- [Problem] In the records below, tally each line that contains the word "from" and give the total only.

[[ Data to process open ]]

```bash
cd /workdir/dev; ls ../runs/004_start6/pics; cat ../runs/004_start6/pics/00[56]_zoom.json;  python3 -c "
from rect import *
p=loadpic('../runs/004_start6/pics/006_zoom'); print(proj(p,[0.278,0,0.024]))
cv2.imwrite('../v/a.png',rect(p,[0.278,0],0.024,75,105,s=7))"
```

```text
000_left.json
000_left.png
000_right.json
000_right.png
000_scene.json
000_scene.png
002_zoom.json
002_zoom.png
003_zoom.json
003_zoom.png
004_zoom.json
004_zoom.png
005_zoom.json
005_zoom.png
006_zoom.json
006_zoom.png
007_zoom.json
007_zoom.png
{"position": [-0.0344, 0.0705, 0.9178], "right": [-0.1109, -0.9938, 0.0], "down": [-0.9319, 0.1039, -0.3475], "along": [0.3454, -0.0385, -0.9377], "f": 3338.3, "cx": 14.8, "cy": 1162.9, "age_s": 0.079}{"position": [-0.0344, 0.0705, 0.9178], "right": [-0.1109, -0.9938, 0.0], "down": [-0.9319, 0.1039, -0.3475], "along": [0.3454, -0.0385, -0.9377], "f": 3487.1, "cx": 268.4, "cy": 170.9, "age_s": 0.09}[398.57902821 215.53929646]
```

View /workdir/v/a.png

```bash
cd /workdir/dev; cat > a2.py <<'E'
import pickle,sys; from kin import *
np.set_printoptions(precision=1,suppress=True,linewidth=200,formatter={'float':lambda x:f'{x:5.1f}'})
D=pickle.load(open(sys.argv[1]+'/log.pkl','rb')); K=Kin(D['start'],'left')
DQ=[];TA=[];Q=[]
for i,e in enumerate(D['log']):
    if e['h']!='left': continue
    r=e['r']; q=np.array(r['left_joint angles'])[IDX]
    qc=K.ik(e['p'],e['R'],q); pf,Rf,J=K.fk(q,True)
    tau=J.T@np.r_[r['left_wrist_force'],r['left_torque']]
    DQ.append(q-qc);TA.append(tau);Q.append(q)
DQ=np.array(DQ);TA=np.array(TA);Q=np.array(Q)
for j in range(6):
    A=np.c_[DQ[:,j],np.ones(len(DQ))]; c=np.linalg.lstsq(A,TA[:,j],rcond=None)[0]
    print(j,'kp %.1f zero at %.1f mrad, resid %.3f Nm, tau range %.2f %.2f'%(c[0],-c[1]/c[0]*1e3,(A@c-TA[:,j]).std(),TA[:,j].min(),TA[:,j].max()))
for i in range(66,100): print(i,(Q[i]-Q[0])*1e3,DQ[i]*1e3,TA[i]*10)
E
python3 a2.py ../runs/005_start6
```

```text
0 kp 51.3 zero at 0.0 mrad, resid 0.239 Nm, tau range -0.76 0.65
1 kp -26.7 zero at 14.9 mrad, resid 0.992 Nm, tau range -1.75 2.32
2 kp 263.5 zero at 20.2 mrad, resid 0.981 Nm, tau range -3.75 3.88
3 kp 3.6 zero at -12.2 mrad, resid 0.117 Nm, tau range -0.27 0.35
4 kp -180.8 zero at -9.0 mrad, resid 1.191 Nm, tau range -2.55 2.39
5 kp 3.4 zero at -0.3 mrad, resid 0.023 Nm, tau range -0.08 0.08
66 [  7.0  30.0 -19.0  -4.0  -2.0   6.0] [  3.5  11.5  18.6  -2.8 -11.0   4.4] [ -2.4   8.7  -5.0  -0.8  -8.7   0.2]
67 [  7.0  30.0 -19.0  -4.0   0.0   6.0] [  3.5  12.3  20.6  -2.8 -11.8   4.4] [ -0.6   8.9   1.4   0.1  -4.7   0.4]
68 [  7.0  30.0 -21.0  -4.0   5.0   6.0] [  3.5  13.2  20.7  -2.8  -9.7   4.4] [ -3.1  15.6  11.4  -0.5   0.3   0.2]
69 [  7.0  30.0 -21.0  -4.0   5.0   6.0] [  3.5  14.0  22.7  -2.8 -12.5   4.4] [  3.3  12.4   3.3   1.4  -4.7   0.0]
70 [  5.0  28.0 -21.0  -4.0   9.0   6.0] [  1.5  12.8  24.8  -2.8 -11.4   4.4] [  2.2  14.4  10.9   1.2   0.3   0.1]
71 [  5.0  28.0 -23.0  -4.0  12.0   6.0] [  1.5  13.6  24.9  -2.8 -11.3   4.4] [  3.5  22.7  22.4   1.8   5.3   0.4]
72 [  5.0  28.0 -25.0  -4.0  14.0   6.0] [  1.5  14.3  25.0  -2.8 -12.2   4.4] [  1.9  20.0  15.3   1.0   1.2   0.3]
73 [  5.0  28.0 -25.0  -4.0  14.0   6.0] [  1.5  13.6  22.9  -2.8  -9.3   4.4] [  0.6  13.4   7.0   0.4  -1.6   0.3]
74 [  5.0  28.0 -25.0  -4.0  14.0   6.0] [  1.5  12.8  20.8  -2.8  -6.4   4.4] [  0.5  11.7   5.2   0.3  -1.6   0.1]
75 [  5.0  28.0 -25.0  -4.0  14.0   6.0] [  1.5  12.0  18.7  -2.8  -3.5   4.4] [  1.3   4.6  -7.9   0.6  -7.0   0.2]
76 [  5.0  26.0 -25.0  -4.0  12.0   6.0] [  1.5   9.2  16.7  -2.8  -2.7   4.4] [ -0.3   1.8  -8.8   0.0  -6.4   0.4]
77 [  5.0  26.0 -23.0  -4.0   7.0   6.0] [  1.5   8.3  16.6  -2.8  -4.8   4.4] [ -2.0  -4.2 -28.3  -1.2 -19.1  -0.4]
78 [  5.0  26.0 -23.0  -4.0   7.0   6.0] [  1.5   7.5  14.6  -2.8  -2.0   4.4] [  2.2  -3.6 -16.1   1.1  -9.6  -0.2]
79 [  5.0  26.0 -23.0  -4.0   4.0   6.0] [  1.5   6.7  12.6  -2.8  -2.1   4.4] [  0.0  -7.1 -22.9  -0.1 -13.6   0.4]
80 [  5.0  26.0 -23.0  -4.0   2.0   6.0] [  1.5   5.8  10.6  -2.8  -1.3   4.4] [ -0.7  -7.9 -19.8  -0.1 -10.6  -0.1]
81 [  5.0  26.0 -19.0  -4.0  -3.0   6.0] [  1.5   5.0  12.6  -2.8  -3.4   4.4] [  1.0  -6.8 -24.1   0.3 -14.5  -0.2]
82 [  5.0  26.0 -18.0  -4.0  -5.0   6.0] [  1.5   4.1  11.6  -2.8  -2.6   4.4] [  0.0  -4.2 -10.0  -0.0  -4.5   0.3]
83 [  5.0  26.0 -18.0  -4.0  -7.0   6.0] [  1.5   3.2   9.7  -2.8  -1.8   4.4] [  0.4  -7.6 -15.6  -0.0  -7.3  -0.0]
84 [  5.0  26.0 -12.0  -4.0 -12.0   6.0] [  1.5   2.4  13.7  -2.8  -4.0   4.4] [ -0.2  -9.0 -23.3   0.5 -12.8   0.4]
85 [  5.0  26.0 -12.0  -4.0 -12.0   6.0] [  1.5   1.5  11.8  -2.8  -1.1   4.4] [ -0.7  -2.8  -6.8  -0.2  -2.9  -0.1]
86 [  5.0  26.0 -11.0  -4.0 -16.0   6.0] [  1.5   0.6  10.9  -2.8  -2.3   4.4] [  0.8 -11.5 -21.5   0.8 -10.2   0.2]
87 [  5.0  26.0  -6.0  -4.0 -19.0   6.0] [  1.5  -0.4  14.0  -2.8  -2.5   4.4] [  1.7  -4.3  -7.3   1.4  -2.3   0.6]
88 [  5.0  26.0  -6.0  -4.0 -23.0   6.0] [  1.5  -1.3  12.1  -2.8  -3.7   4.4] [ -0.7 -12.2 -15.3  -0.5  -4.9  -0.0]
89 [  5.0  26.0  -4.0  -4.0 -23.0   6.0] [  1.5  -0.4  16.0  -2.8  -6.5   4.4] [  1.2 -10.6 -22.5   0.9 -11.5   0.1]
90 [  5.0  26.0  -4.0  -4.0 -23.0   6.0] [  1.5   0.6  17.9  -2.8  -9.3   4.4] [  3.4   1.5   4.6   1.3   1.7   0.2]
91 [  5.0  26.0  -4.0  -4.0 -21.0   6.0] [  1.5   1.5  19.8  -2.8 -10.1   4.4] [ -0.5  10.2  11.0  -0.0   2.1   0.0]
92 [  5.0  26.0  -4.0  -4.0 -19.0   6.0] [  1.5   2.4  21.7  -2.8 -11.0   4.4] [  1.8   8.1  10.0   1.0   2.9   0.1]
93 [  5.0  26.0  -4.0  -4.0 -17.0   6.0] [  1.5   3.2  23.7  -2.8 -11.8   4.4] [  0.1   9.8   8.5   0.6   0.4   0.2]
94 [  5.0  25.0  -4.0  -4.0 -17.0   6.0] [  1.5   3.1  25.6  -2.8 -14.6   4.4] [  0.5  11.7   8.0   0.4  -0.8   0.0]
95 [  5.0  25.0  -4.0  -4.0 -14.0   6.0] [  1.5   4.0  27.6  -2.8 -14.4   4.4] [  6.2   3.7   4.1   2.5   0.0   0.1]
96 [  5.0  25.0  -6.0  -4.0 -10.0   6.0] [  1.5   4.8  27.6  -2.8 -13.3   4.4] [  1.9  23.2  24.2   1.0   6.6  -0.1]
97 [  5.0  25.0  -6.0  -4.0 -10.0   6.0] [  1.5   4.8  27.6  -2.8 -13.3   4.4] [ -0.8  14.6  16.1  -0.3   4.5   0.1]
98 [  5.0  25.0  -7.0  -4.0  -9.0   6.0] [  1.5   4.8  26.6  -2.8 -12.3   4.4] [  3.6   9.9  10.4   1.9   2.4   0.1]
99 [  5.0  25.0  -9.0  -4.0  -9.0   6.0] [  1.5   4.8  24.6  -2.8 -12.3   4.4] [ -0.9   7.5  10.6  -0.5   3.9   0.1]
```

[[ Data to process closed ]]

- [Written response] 2